DAELPOS.com – Kelangkaan minyak goreng sudah berjalan 3 bulan lebih. Awal Febuari sampai pertengahan Maret minyak goreng susah dicari. Toko ritel modern dan pasar rakyat tidak ada stok minyak goreng, sampai membuat antrian mak-mak di pelosok desa dan pesisir.
Keluhan diterima oleh Ketua Bidang Tani dan Nelayan DPP PKS Riyono saat berdialog dengan mak-mak yang juga petani di Kelurahan Kauman, Kecamatan Comal, Kabupaten Pemalang.

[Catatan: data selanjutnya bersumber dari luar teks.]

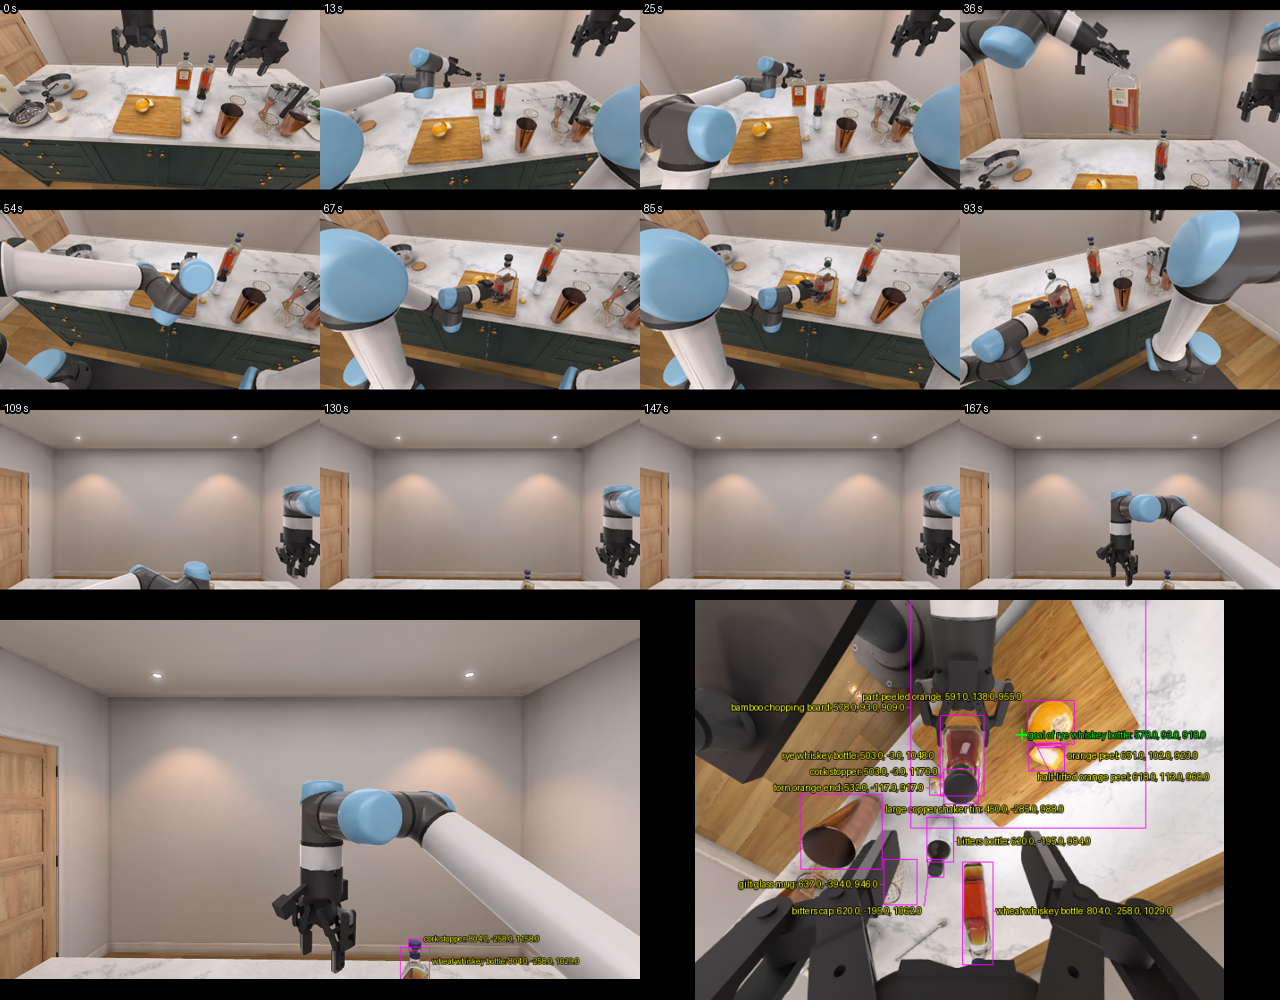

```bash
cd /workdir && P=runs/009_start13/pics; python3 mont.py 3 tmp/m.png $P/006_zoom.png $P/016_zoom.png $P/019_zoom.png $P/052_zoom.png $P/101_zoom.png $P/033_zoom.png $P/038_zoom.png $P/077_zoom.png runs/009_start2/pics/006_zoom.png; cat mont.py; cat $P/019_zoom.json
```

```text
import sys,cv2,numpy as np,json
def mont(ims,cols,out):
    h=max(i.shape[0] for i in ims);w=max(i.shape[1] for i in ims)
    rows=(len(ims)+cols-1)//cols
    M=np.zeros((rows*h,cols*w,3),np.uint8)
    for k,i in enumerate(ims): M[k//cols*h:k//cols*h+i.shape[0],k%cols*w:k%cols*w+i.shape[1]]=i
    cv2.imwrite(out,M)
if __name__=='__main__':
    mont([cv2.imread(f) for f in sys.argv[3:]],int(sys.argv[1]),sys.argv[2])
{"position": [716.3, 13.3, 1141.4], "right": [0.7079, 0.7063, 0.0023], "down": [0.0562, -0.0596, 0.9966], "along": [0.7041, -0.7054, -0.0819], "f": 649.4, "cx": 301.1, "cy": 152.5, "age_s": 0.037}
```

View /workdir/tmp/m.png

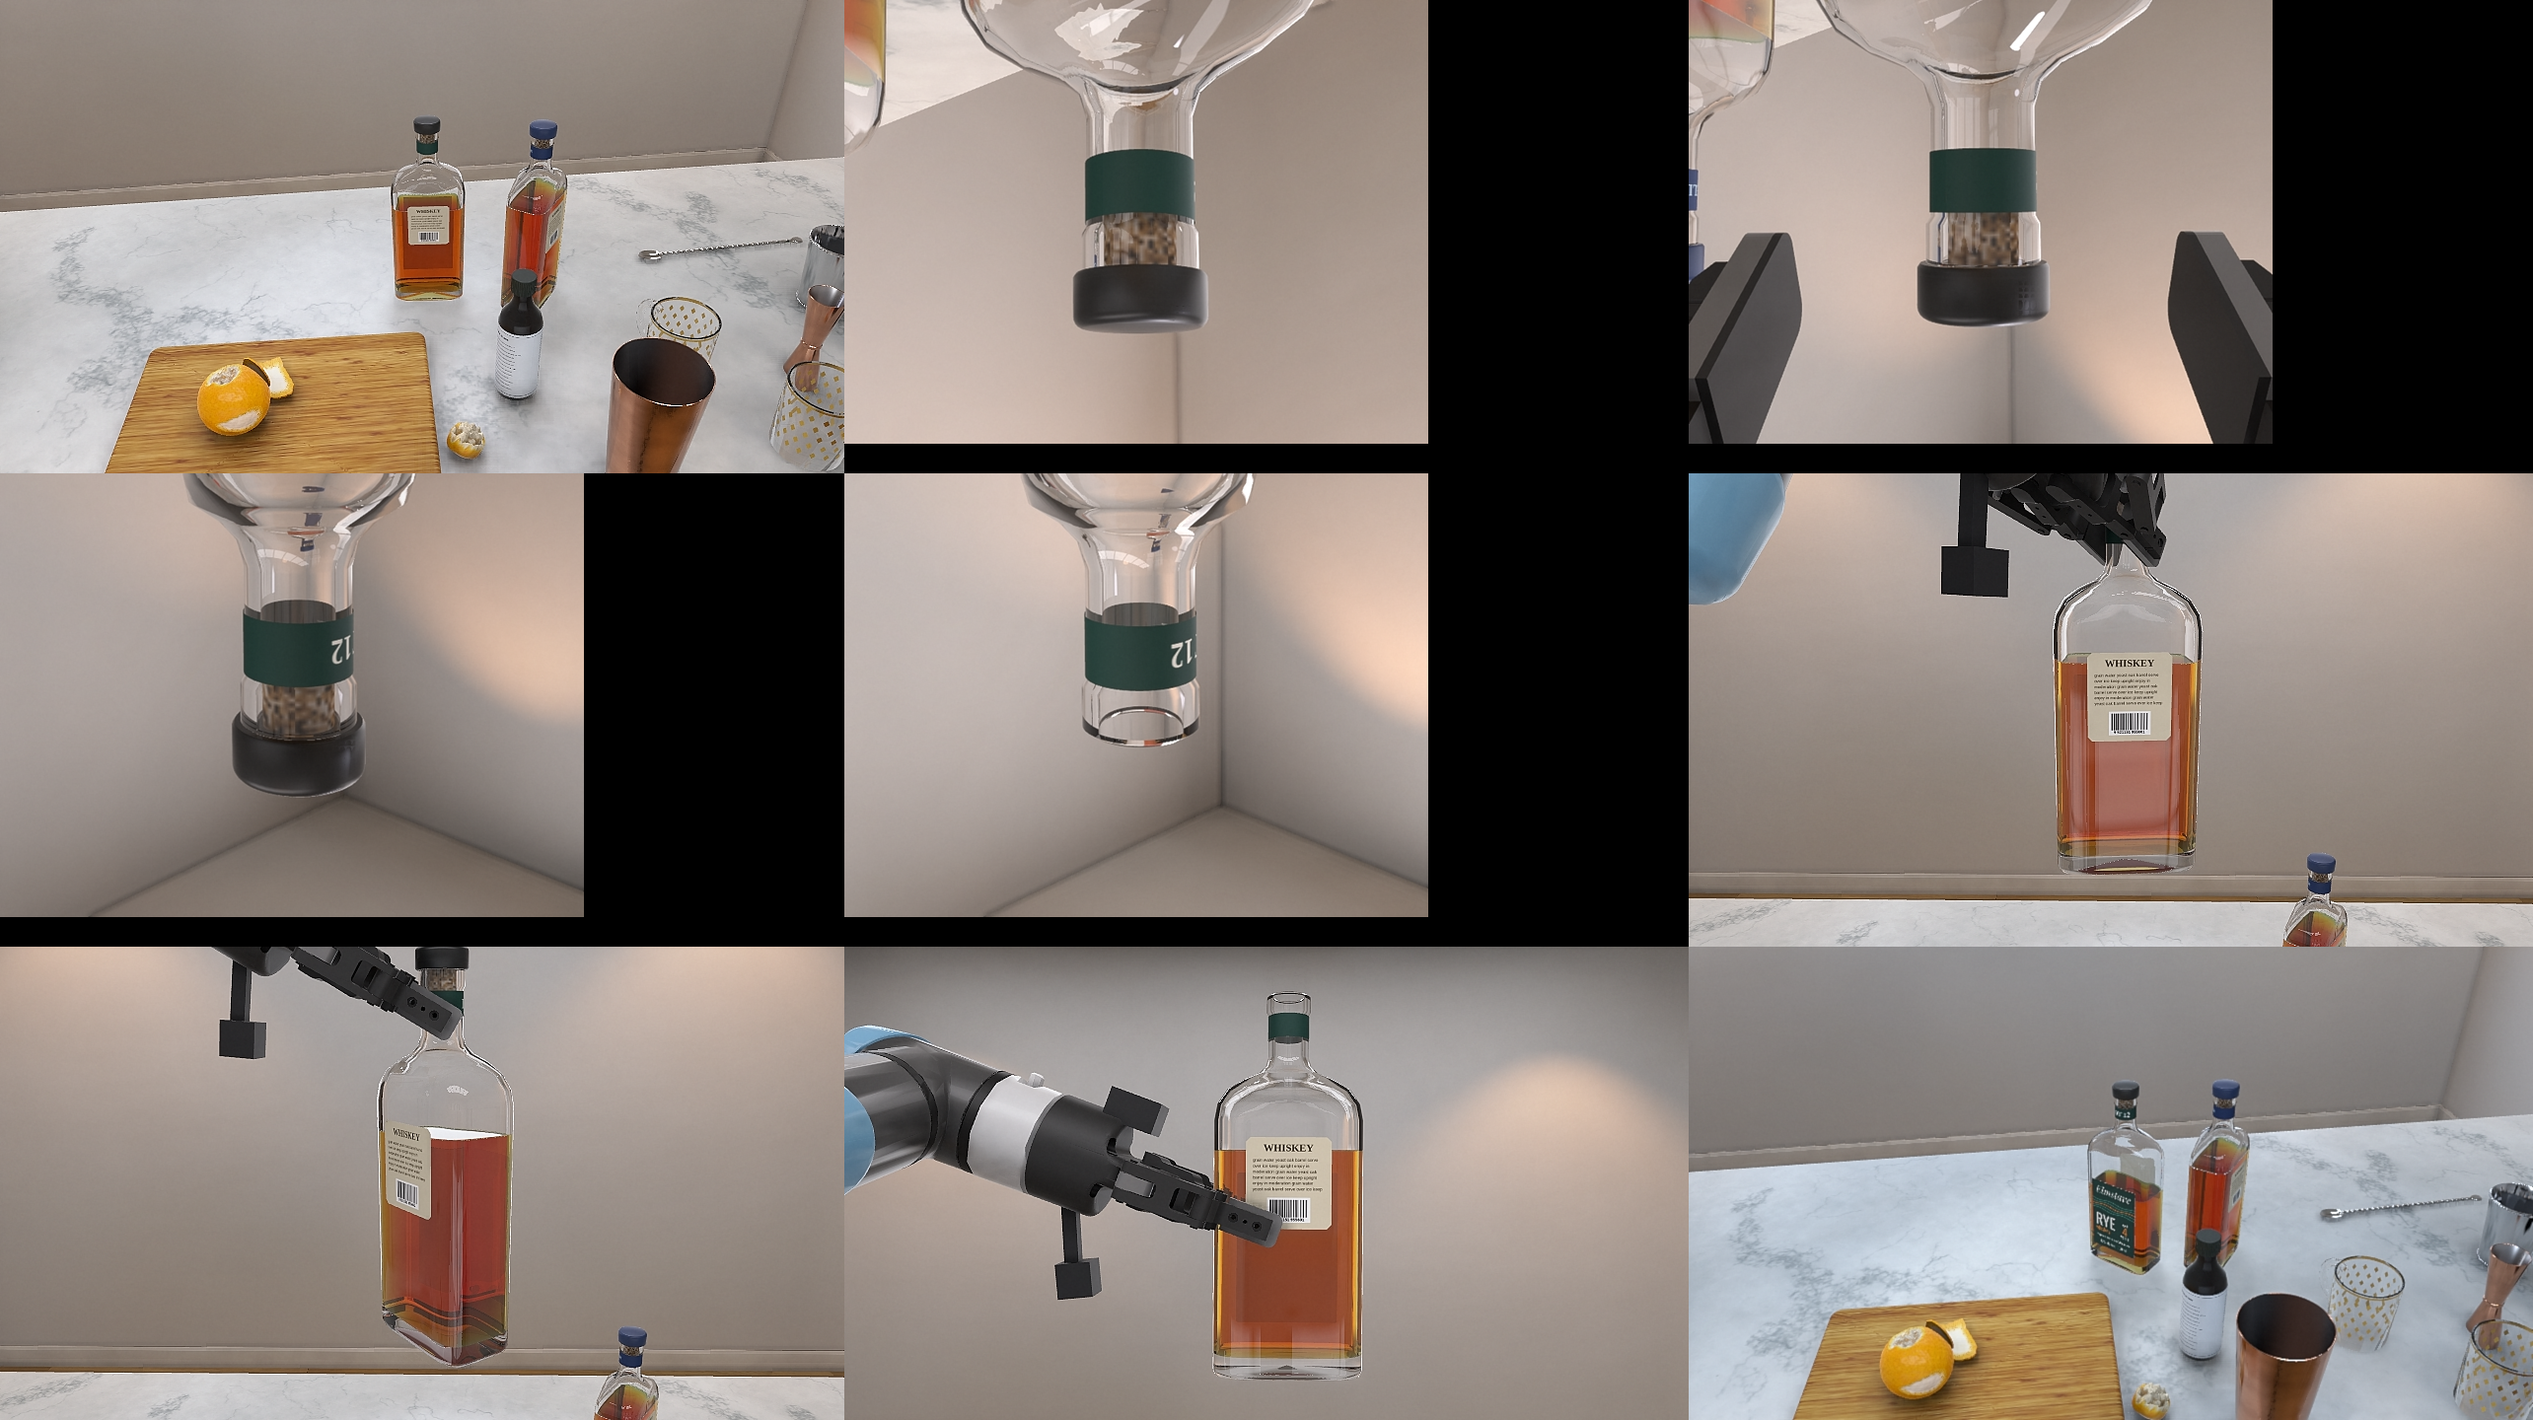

“Pak dewan, kenapa minyak goreng langka? Katanya Indonesia produsen sawit terbesar di dunia? Gimana pak dewan, rakyat kok semakin susah,” papar salah satu mak-mak.
“Betul Bu, migor langka dan rakyat antri dimana – mana, kelangkaan ini terjadi karena tata kelola dan keseriusan pemerintah dalam mengatur migor lemah serta tekanan pengusaha. Subsidi 3.1 T untuk menekan harga di angka 14 ribu ternyata tidak mampu berikan solusi kepada rakyat,” jawab Riyono.
Kondisi langkanya migor sudah membuat petani dan nelayan di pesisir semakin susah dalam memenuhi kehidupan sehari-hari.
Pasca pemerintah “menyerah” dengan pengusaha untuk menyediakan migor bagi rakyat akhirnya per 16 Maret 2022 migor mengikuti harga pasar. Harga per liter menjadi 23.900. Naik 80% dari harga awal yang hanya 14.000, ini sungguh menyusahkan rakyat, khususnya petani dan nelayan.
“Ini negara kok bikin rakyat semakin susah, ngurus minyak goreng saja gak bisa? Masak mau minta perpanjangan menjabat? Harusnya tau diri dan minta maaf kepada rakyat,” tanya Riyono.
Kenaikan harga migor ini berpotensi menambah rakyat miskin semakim miskin, ada 11.3 juta rakyat miskin ekstrim di 114 Kabupaten kota yang mereka 60% adalah berprofesi sebagai petani dan nelayan. Belum selesai pandemi, negara bikin “pandemi” baru berupa meroketnya harga migor.
“Migor adalah kebutuhan harian keluarga petani dan nelayan, kalau susah dan sekarang ada barangnya harga mahal, rakyat tidak mampu membeli. Trus dimana kehadiran negara?” tutup Riyono.